Poi, aiutata da un amante, getta il cadavere di Joschko nella palude,
vanificando il delirio del principe che voleva conservare il morto in una teca
di cristallo. C' è speranza che il principe si rifugi in un matrimonio come si
deve? No, perché la donna adatta si fa sedurre da un avventuriero. Il principe
ripiega sul matrimonio con la figlia di lei. Una zattera, come si vede, che va
alla deriva col suo carico di personaggi pittoreschi e strambi, malati e
primitivi, relitti di un mondo di ieri che non si sa bene come possano
garantirci, domani, un' umanità rinnovata. Saiko era non solo amico e
ammiratore di Hermann Broch, ma anche estimatore fortissimo di Joyce, oltre che
appassionato lettore di Freud, di Mach, di Weininger. Lo si sente. Egli rifiuta
ciò che, nella narrativa moderna, è tradizionale, ma anche nel senso nuovo di
rispecchiare la figuratività tutta esteriore del cinema. Al contrario, Saiko è
per una forma di epicità che, da un lato, si rifaccia ai grandi miti del mondo
antico, con tutte le loro suggestioni barbariche e animistiche; dall' altro
accompagni sino in fondo il cammino delle scienze e delle discipline umane, non
temendo un sovraccarico di meditazione e di analisi critica. E' per questo che,
nel percorso della Zattera, minuziosità visionarie da lente d' ingrandimento,
figurazioni umane tra il mostruoso e il grottesco si alternano e s' intrecciano
a lunghe lasse di intellettualismo puro e persino capzioso, affacciato sugli
spazi dell' astratto o del metafisico. Buon lettore del mondo barocco, Saiko ne
ricorda la lezione in questo e negli altri suoi scritti creativi, dove opera
forte la suggestione di una magia che non rifiuta le invocazioni dello stregone
in camice bianco e con gli strumenti di precisione dello scienziato
novecentesco.

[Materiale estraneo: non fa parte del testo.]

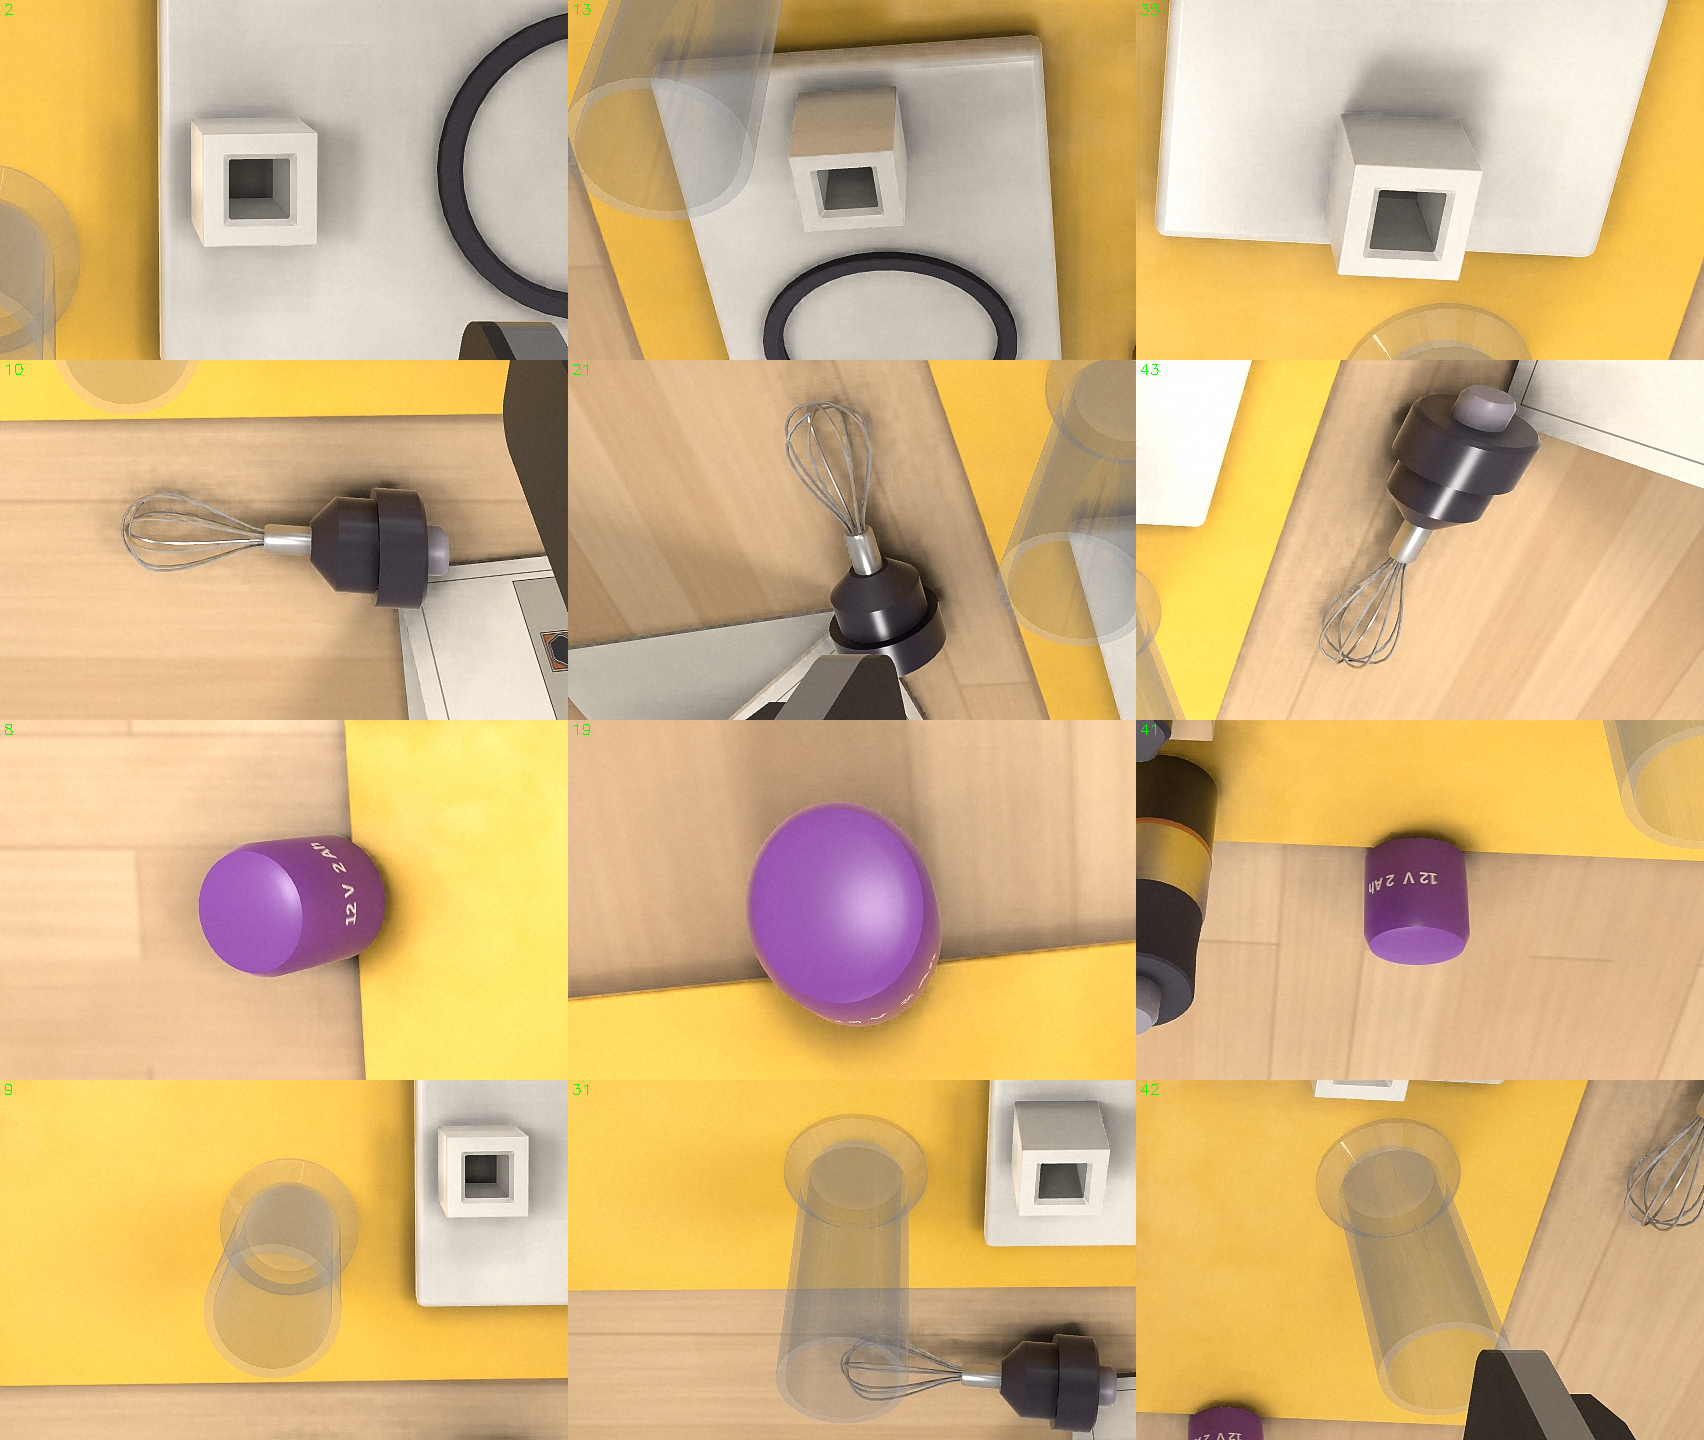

Una miscela che a Vienna, forse più che altrove, è stata
sperimentata, e a volte con successo. Saiko è uno di coloro che a tale ricetta
hanno fatto credito, se non altro come a nuova e tutto sommato non banale
ipotesi di lavoro.
L’autore
George Emmanuel Saiko (Seestadtl, 5 febbraio 1892 – Rekawinkel,
23 dicembre 1962) scrittore austriaco originario della regione di Usti nad
Labem, nella Boemia settentrionale, si laurea nel 1927 all’Università di
Vienna in Lettere e Filosofia, studiando in particolare la storia
dell’arte e l’antichità classica. Le sue pubblicazioni riguardano soprattutto
la saggistica su queste materie. Dopol’Anschluss, dal 1939 gli viene impedito
di scrivere nuovi testi e lavora all’Albertina, la più grande collezione di
stampe esistente al mondo. Dopo la conclusione della guerra, tra il 1945 e
il 1950 dirige la collezione grafica del museo viennese, lavorando in
seguito come scrittore indipendente.
Nel 1959 vince il premio letterario della Città di
Vienna (Preis der Stadt Wien für Literatur), mentre nel 1962ottiene
il premio nazionale per la letteratura (Großer Österreichischer Staatspreis).
Pochi mesi dopo muore a Rekawinkel, nella Bassa Austria.